In other words, not getting enough sleep diminished students’ ability to recall the positive, but the ability to recall the negative was sustained.3 Perhaps it is no wonder that irritability or rumination seems worse after a poor night’s sleep. Sleep-deprived brains are unable to recall what is good but appear well able to retain what is bad.

Decreased Slow Wave Sleep Reduces Positive Affect

More recently, sleep researchers at Johns Hopkins University School of Medicine have conducted an impressive and tightly controlled laboratory experiment to examine the impact of sleep disruption on the positive affect system.4 Among healthy volunteers and compared to both sleep deprivation and normal sleep controls, experimental sleep fragmentation resulted in decreased slow wave N3 sleep after night one and diminished positive affect after night two.

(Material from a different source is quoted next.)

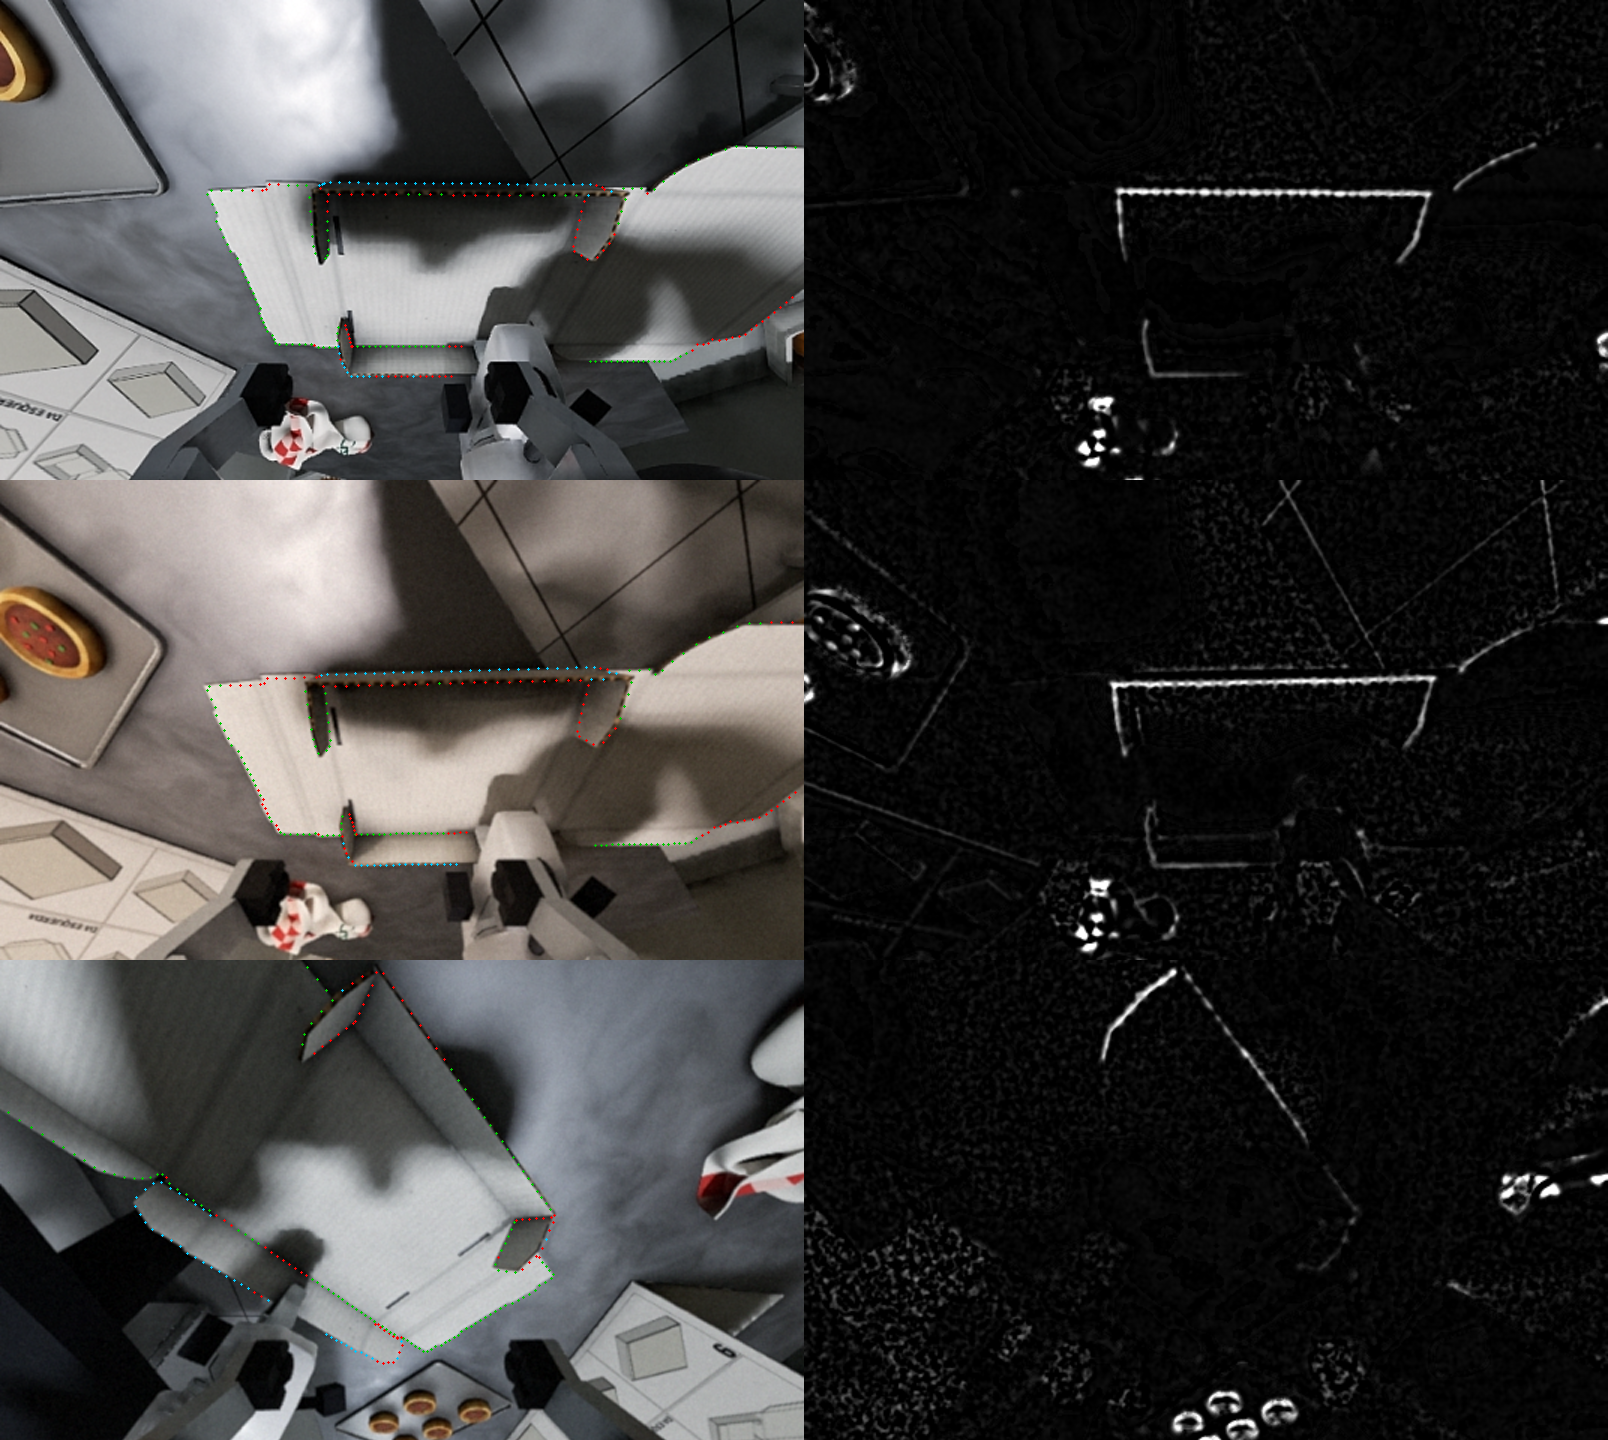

Further, decreases in slow wave sleep were found to mediate between-group differences in positive affect.4 These results suggest that sleep fragmentation (that is, an experimental model of simulated insomnia), above and beyond sleep loss, results in diminished positive affect, and that slow wave sleep is a key physiologic mechanism.

3 Interventions to Increase Positive Affect

In my own practice, I routinely employ behavioral activation, mindfulness, and gratitude, as well as other positive psychology interventions, regardless of presenting complaint (see Table). The reason for this approach, which I call “Positive Sleep,” is my unwavering focus on quality of life as a key patient-centered outcome. (For more on maximizing quality of life, see my article “How to Provide Better Patient Care via Powerful Listening.”5) Positive psychology and behavioral skills are highly transferrable and, in my experience, directly related to patient satisfaction, long-term adherence, and enhanced quality of life. Indeed, sleep medicine and other trainees regularly report that learning a strengths-based, positive psychology approach to patient care made a dramatic impact on their approach to treating sleep disorders.

Positive Psychology Interventions Table

Table: Three interventions to increase positive affect. Sleep specialists should seek to build on patient strengths, increase resilience, and maximize quality of life in patients. There are the core tenets of positive psychology, which seeks to support human flourishing.

Summary and What to Do Next

This is an exciting time to practice sleep medicine—the need for our services has never been greater. But the sleep medicine landscape is changing. Multiple stakeholders including patients, providers, and regulatory agencies are increasingly interested in improved quality of life as a core, measurable outcome.

EMWickwirePhD

Emerson Wickwire, PhD

To achieve lofty results, weeding is not enough. You also must plant flowers to grow a beautiful garden. To improve quality of life in your patients, build on their strengths and focus on positive affect. You will be amazed with the results.

Emerson M. Wickwire, PhD, is director of the Insomnia Program and associate professor of Psychiatry and Medicine at the University of Maryland School of Medicine.

References

1. Seligman MEP. Flourish: A Visionary New Understanding of Happiness and Well-being. New York: Simon and Schuster; 2011.

2. Wood AM, Joseph S, Lloyd J, Atkins S. Gratitude influences sleep through the mechanism of pre-sleep cognitions. J Psychosom Res. 2009;66(1):43-8.

3. Walker MP, Stickgold R. Sleep, memory, and plasticity. Annu Rev Psychol. 2006;57:139-66.

4. Finan PH, Quartana PJ, Smith MT. The effects of sleep continuity disruption on positive mood and sleep architecture in healthy adults. Sleep. 2015;38(11):1735-42.

5. Wickwire EM. How to provide better patient care via powerful listening. Sleep Review. 2016;17(7):28-29.